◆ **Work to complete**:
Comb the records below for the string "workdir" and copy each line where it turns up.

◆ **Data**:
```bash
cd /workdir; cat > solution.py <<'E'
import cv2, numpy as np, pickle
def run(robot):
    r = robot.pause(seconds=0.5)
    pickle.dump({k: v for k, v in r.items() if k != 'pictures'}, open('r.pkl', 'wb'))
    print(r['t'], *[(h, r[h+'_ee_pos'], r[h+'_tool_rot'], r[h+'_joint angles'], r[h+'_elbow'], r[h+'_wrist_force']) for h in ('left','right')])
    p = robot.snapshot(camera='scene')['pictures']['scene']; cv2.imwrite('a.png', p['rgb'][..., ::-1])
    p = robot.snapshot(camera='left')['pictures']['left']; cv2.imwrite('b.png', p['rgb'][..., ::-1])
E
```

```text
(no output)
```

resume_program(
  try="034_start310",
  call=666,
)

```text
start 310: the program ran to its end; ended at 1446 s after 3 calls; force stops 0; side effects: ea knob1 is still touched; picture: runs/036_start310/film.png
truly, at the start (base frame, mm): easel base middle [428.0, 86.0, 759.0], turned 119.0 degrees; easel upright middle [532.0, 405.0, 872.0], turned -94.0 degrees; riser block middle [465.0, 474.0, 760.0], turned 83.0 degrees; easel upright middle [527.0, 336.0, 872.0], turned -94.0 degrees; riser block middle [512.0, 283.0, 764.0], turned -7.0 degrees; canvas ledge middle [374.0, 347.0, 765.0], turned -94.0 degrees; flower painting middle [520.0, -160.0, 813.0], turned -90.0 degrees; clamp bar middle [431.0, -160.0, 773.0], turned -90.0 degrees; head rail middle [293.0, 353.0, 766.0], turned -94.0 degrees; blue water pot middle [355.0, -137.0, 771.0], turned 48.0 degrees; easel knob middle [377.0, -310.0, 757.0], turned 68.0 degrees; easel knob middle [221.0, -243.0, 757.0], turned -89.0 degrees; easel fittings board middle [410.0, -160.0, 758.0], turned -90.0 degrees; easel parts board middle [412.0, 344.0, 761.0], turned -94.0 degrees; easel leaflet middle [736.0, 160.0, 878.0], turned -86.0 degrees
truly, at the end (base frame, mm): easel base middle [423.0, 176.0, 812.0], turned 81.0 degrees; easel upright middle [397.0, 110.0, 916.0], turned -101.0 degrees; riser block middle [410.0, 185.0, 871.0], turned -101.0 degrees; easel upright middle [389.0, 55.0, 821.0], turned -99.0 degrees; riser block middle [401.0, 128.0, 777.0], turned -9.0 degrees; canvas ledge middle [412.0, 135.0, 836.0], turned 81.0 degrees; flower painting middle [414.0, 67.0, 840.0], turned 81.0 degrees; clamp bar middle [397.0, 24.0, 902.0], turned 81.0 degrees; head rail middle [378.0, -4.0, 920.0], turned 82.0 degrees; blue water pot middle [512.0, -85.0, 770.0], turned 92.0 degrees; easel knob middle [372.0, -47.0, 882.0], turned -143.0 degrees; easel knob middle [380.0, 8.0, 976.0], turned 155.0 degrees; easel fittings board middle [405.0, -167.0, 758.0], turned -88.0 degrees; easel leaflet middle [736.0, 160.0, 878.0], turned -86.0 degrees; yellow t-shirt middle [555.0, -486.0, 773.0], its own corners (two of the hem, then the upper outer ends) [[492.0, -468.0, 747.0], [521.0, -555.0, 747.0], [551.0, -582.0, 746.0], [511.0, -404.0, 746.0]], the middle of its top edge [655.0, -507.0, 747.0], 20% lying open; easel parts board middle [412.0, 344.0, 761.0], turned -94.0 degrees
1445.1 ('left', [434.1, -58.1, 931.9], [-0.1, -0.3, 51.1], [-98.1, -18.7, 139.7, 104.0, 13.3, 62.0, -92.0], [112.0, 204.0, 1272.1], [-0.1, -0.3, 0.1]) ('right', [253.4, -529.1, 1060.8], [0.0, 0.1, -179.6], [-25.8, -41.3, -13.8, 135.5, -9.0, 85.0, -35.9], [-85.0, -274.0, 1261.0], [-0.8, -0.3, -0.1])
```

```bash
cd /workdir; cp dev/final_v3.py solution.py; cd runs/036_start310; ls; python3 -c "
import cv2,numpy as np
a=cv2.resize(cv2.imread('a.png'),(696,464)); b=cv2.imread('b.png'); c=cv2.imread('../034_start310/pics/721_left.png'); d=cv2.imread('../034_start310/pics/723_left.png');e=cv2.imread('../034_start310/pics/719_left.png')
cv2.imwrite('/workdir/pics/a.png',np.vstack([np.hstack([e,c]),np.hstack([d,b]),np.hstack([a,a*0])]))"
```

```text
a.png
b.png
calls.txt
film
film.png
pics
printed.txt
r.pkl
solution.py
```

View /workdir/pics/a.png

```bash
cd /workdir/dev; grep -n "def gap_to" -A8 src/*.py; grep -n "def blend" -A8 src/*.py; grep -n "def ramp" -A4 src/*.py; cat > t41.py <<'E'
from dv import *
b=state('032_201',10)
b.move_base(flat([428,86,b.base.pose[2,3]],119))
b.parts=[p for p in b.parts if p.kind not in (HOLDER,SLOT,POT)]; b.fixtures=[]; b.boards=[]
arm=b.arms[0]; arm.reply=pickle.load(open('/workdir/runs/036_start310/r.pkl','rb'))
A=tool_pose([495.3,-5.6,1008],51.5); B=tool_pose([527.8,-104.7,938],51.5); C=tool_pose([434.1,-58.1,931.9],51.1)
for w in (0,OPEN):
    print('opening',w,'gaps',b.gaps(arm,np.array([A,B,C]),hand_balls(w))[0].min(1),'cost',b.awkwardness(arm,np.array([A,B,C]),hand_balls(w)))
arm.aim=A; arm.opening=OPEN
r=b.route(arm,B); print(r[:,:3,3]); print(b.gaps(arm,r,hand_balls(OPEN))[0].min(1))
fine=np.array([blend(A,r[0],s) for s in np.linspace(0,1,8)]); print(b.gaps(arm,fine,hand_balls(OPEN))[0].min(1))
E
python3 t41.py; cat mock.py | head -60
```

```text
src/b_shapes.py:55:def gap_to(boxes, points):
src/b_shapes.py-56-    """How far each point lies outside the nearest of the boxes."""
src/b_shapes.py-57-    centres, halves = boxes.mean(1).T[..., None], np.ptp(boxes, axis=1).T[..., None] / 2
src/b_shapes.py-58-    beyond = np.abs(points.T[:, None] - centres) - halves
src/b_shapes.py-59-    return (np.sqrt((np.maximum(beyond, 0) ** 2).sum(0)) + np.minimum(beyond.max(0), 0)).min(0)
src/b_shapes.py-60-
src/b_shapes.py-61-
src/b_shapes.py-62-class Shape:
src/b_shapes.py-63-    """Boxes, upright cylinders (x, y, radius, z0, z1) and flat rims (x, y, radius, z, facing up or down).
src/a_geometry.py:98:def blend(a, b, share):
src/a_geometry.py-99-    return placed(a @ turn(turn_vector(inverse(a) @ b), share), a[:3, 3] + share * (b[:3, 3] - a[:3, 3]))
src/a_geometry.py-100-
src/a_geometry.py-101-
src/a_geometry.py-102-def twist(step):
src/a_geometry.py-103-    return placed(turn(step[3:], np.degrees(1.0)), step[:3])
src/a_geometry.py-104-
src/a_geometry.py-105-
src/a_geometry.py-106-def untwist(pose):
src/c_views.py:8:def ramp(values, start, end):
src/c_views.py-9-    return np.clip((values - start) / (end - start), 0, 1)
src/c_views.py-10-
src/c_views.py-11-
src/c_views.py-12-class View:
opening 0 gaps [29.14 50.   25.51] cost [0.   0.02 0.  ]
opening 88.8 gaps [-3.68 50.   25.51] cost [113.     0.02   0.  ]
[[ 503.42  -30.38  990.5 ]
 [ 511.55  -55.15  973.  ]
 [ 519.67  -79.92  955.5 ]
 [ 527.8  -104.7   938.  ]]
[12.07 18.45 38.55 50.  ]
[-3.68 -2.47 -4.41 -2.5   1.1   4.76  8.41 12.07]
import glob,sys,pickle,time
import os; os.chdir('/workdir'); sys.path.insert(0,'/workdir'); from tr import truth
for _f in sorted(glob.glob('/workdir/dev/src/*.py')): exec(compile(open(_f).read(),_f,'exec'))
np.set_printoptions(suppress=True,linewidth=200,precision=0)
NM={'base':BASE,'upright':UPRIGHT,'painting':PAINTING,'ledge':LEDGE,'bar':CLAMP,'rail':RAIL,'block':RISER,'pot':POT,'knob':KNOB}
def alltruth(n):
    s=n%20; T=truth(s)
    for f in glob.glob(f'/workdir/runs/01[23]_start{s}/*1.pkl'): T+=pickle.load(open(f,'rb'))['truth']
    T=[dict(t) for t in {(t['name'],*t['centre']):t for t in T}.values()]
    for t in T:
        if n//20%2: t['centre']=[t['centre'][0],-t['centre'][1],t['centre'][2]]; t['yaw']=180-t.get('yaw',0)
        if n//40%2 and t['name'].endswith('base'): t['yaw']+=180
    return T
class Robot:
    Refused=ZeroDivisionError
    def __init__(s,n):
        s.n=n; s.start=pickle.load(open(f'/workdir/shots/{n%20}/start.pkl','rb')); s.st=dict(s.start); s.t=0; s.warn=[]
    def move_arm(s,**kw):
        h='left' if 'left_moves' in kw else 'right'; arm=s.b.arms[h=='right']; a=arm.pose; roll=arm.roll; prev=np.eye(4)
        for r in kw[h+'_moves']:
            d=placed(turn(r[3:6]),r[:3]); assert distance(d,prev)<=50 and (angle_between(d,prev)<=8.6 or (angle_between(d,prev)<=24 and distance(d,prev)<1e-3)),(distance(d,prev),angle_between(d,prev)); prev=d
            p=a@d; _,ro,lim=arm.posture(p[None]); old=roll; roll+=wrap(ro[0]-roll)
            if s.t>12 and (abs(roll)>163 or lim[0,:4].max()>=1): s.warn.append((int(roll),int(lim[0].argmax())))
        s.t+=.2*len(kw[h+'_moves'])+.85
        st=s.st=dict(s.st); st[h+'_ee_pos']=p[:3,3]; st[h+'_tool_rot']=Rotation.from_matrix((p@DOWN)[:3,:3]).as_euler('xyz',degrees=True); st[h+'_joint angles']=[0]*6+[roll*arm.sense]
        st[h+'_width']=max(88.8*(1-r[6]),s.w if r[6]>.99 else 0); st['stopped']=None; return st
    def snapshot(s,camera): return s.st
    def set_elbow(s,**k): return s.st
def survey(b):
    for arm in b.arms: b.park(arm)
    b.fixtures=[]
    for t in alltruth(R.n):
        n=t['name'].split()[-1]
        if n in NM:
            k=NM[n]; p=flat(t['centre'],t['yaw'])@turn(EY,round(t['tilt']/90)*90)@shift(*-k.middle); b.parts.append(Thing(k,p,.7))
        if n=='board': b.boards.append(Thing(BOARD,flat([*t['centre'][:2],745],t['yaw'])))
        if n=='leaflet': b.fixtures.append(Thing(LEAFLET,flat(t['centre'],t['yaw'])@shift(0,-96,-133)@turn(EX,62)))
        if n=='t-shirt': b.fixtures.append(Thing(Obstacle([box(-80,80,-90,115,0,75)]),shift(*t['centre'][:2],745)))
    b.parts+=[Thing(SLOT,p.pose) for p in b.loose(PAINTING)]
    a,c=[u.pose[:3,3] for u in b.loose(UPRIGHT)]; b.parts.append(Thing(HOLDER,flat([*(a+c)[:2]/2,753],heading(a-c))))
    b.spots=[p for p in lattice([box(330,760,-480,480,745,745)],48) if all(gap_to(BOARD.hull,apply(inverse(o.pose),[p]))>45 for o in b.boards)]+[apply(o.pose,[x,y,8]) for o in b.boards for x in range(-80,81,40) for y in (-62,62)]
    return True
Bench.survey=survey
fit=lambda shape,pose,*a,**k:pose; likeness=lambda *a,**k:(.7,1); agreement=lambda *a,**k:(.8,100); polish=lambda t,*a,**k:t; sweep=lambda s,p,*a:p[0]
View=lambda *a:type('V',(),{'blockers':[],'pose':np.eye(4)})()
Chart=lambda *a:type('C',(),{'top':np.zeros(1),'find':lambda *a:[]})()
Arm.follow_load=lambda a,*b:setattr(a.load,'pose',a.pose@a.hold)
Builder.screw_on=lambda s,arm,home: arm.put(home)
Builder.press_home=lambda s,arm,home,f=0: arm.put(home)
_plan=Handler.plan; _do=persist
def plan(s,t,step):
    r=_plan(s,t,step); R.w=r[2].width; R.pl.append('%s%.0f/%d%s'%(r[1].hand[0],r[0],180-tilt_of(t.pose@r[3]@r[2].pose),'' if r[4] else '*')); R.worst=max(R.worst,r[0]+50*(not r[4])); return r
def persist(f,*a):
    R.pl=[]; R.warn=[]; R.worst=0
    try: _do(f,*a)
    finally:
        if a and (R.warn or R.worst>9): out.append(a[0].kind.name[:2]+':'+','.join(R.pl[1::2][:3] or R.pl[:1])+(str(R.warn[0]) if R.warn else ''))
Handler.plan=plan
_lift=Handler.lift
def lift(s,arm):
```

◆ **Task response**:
cd /workdir; cat > solution.py <<'E'
cd /workdir; cp dev/final_v3.py solution.py; cd runs/036_start310; ls; python3 -c "
cv2.imwrite('/workdir/pics/a.png',np.vstack([np.hstack([e,c]),np.hstack([d,b]),np.hstack([a,a*0])]))"
View /workdir/pics/a.png
cd /workdir/dev; grep -n "def gap_to" -A8 src/*.py; grep -n "def blend" -A8 src/*.py; grep -n "def ramp" -A4 src/*.py; cat > t41.py <<'E'
arm=b.arms[0]; arm.reply=pickle.load(open('/workdir/runs/036_start310/r.pkl','rb'))
import os; os.chdir('/workdir'); sys.path.insert(0,'/workdir'); from tr import truth
for _f in sorted(glob.glob('/workdir/dev/src/*.py')): exec(compile(open(_f).read(),_f,'exec'))
    for f in glob.glob(f'/workdir/runs/01[23]_start{s}/*1.pkl'): T+=pickle.load(open(f,'rb'))['truth']
        s.n=n; s.start=pickle.load(open(f'/workdir/shots/{n%20}/start.pkl','rb')); s.st=dict(s.start); s.t=0; s.warn=[]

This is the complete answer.